Luxury cars, SUVs losing appeal, especially in North America; Quality and fuel efficiency seen as consumers' most important car-buying criteria

Automotive executives believe strongly that consumers will be opting for fuel-efficient low-cost cars and hybrids over the next five years, over purchases of SUVs and luxury cars, according to the results of an annual global survey of automotive leaders by KPMG LLP, the U.S. audit, tax and advisory firm.

The KPMG survey, based on interviews with 140 senior executives at vehicle manufacturers and automotive suppliers around the globe, found that auto executives believe that quality and fuel efficiency will be the top-two criteria consumers will use in deciding which car to buy over the next five years.

In the KPMG survey auto executives were asked their opinions on a number of categories of vehicles over the next five years and ranked hybrid cars - which combine two power sources, usually as gasoline and electricity - number one, at 88 percent, and low cost cars second, at 79 percent.
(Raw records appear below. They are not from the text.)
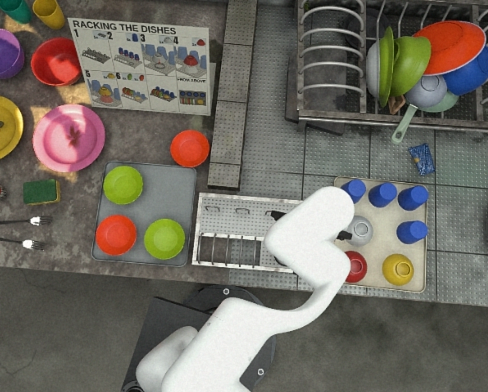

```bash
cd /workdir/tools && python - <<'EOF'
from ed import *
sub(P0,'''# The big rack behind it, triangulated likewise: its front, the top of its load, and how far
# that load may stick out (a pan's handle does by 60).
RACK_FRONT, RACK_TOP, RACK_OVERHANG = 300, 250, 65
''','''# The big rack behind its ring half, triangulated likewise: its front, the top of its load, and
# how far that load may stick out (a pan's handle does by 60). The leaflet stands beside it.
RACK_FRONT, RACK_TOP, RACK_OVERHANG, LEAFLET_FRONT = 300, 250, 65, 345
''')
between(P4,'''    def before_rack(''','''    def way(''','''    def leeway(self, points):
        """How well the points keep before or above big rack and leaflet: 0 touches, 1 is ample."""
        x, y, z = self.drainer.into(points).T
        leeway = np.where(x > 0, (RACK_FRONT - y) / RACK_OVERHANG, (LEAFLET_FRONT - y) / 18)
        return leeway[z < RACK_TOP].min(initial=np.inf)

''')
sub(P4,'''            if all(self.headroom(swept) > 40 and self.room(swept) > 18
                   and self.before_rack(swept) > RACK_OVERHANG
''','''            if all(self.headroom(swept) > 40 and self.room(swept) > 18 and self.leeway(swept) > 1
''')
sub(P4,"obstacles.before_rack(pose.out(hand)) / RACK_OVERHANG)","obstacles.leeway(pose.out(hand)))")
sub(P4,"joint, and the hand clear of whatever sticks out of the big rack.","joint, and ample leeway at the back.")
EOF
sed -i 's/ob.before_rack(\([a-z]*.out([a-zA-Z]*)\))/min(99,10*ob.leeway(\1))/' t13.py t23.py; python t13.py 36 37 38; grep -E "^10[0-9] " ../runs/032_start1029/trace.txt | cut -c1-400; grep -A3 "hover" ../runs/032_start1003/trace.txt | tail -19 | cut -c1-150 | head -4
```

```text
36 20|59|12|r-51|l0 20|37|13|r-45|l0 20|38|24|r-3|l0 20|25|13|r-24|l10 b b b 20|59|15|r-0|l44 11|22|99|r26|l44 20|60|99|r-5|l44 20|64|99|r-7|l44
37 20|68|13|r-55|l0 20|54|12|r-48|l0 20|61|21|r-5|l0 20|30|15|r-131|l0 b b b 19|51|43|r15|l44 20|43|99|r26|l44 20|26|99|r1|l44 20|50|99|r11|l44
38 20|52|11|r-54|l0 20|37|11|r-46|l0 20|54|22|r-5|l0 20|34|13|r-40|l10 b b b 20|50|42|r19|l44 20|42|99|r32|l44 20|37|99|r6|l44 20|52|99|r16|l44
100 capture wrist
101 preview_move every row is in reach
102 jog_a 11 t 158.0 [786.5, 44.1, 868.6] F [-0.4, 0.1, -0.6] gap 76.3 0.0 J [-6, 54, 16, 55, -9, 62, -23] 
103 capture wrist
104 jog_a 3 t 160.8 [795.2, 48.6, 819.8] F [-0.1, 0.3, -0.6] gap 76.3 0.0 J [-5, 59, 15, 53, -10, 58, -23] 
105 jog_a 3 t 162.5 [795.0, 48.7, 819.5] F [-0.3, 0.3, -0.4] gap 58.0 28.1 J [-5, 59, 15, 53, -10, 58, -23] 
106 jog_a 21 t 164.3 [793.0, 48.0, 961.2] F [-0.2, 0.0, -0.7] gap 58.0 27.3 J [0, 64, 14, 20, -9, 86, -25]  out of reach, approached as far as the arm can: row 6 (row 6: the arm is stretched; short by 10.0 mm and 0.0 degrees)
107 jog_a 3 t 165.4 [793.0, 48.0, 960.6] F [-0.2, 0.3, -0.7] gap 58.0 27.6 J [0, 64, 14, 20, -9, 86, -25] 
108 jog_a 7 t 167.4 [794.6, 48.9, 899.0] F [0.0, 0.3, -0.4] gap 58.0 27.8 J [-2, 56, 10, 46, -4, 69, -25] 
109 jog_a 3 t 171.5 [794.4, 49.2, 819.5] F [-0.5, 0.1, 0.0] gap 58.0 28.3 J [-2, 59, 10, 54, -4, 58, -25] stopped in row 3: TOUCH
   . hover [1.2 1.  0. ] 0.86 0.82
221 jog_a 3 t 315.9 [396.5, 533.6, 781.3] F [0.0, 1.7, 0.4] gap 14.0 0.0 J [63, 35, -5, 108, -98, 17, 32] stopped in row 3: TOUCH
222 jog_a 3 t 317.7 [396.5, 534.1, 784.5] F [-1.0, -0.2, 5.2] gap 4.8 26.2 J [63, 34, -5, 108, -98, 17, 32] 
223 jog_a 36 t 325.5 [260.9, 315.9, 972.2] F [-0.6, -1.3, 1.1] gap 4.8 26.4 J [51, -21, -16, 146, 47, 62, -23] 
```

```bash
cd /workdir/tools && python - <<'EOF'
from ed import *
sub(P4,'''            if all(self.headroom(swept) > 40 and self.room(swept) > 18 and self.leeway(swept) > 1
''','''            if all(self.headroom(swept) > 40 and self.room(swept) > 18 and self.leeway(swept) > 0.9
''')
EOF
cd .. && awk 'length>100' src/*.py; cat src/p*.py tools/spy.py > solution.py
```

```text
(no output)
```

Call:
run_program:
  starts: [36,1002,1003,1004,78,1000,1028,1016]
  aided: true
Hybrids and low cost cars ranked significantly above all other categories, although the execs anticipate cars overall, at 59 percent, and cross-over vehicles, at 48 percent, to increase.

At the other end of the spectrum, most auto executives believe that sales of larger, less fuel-efficient vehicles will decline over the next five years, with only 35 percent predicting an increase in luxury-car sales and 36 percent expecting sales of sport-utility vehicles to rise. They are slightly more optimistic on minivans, at 40 percent. Only 24 percent expect pick-up trucks to increase market share in the next five years.

In breaking the categories down into a regional view, North American execs were more likely see a rise in hybrids and low-cost cars in the next five years. Execs in both Europe and Asia were more optimistic on the sale of larger vehicles, such as minivans and SUVs, and Asian respondents are more optimistic about luxury vehicles and pick-up trucks, compared with their North American and European peers.

When it comes to what consumers will look for most in a new car, 87 percent of executives in the KPMG survey say that car-buyers will mostly base their purchase decision on quality while 84 percent say fuel efficiency. These factors ranked much higher than affordability, at 68 percent, and significantly higher than sales incentives, at 47 percent.

In fact, in the KPMG survey, 45 percent of the executives said that a sizable proportion of American consumers would begin to move away from less fuel efficient vehicles if gasoline prices rose to between $3 and $3.50 a gallon. Another 20 percent said consumers would shift to more fuel efficient vehicles if gas prices stayed in the $2.75 to $3.00 range.

In the KPMG survey, the automotive executives interviewed represented companies in North America, Great Britain, France, Germany, Sweden, India, China, Korea and Japan. KPMG has released an annual survey of automotive executives since 1999.